POPE, Sir Thomas, the founder of Trinity college, Oxford, was born at Deddington, Oxfordshire, about 1508. Educated at Banbury school and Eton college, he subsequently entered Gray's inn, to study law, and in 1533 was appointed clerk of the briefs in the star-chamber. Two years later he became warden of the mint, and was knighted in 1536. His zeal for the Roman catholic religion was, like the king's, not excited in favour of the monasteries. As treasurer of the court of augmentations, he managed for five years the funds obtained by the dissolution, and grew very rich. In Edward's reign he was set aside; again enjoyed court favour under Mary, and died in January, 1559, shortly after the accession of Elizabeth, to whom he had previously been a kind and courteous custodian.—R. H.
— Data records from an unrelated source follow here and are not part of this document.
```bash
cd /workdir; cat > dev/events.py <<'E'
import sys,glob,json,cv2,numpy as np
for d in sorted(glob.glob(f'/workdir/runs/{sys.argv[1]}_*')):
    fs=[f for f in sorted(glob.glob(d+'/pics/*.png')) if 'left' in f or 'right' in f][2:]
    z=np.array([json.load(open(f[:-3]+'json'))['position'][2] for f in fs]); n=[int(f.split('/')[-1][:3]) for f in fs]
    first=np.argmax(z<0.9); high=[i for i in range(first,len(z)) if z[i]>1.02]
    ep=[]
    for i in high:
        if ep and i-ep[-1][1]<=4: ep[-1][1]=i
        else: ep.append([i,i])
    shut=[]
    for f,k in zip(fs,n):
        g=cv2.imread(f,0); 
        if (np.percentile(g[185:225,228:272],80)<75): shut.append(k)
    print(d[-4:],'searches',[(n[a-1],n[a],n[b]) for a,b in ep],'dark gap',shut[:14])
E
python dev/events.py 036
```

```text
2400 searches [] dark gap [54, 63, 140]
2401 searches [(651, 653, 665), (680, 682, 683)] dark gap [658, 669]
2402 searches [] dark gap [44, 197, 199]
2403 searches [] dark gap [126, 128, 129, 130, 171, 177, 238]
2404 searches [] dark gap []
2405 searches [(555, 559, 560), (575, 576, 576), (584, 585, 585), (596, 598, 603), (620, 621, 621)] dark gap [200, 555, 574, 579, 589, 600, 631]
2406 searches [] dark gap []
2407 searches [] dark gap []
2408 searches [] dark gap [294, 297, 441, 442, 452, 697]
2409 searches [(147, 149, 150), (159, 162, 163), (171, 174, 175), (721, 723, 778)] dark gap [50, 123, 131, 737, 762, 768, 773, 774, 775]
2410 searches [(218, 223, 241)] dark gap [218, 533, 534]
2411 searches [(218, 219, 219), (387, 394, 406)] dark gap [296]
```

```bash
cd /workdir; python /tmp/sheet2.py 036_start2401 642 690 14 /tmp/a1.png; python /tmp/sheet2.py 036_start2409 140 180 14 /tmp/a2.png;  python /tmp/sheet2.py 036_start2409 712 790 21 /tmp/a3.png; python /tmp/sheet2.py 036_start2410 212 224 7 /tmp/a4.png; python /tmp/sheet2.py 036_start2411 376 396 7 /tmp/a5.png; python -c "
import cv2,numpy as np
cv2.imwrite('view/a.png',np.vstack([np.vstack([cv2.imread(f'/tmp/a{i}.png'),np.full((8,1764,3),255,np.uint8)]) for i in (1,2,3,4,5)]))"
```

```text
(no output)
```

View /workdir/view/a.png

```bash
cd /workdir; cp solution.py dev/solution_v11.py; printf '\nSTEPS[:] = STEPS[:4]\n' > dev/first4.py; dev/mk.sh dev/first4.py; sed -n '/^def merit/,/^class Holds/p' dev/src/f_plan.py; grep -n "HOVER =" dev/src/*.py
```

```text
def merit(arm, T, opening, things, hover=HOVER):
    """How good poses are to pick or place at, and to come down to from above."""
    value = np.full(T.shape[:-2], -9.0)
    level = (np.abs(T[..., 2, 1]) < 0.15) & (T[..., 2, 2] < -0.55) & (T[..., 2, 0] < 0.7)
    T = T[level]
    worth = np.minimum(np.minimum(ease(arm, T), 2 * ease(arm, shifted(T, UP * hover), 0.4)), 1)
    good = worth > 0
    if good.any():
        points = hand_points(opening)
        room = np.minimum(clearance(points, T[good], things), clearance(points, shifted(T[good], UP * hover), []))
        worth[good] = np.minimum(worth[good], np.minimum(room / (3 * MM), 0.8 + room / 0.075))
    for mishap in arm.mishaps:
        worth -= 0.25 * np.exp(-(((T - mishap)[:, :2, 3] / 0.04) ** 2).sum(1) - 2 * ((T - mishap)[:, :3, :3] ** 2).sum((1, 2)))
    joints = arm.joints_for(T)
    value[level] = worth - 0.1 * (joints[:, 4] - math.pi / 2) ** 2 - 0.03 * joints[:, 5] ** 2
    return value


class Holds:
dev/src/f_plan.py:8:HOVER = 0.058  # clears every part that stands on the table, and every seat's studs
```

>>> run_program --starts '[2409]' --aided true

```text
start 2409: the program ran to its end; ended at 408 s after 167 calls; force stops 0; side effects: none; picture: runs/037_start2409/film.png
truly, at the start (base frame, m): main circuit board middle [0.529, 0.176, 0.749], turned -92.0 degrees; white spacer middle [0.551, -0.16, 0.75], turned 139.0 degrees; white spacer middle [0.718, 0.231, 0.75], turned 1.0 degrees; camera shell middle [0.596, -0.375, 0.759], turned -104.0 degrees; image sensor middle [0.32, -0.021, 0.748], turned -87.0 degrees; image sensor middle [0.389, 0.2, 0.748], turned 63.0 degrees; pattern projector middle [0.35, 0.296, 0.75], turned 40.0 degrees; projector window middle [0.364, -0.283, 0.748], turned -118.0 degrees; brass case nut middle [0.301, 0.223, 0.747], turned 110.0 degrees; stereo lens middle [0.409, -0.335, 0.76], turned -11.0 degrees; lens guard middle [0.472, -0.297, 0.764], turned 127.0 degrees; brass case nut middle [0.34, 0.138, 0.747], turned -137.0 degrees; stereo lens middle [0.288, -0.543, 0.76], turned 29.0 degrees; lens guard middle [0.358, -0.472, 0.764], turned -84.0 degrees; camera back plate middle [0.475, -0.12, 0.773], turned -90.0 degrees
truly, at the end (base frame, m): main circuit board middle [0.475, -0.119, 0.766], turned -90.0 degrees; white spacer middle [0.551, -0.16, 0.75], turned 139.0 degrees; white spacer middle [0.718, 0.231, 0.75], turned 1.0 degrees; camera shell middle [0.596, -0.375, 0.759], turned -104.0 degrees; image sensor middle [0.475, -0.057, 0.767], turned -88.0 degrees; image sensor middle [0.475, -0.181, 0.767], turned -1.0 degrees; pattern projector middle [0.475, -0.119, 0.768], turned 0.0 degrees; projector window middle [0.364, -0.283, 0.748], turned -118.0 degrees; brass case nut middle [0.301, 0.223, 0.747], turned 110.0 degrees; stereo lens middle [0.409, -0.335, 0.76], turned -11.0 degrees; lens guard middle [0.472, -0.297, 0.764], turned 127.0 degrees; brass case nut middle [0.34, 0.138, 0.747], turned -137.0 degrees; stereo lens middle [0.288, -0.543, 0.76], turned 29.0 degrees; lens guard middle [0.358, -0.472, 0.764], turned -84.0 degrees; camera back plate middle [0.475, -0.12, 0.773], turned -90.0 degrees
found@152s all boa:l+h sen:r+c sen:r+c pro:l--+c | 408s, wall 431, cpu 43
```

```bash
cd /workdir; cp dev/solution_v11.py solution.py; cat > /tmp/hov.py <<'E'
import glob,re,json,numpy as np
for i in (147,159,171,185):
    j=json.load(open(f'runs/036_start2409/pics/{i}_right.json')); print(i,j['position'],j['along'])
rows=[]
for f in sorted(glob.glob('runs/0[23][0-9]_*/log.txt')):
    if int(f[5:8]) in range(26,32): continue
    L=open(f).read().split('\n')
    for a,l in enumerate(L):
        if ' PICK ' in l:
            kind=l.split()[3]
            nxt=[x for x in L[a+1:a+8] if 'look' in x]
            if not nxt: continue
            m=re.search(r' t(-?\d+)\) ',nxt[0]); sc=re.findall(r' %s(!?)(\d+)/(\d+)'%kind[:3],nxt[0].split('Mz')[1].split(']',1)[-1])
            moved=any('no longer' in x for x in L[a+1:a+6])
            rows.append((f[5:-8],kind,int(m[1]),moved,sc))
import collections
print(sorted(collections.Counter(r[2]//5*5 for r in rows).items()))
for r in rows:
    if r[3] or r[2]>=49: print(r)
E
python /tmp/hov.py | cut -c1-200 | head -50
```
POPE, Walter, was born at Fawsley, Northamptonshire, about 1630, being half-brother to Dr. Wilkins, bishop of Chester. He was educated at Trinity college, Cambridge, and Wadham college, Oxford, where he engaged warmly in a controversy concerning academical and canonical costume, of which he gives a detailed account in his life of Seth Ward, bishop of Salisbury. In 1660 he was elected Gresham professor of astronomy, and obtained the degree of M.D. In 1668 his brother made him registrar for the diocese of Chester. He was one of the earliest members of the Royal Society, to whose Transactions he contributed a paper on the quicksilver mines of Friulia. He died at a great age in 1714. His most entertaining work, "The Life of Ward," was composed in acknowledgment of an annuity of £100 a year bequeathed to him by the worthy prelate.—R. H.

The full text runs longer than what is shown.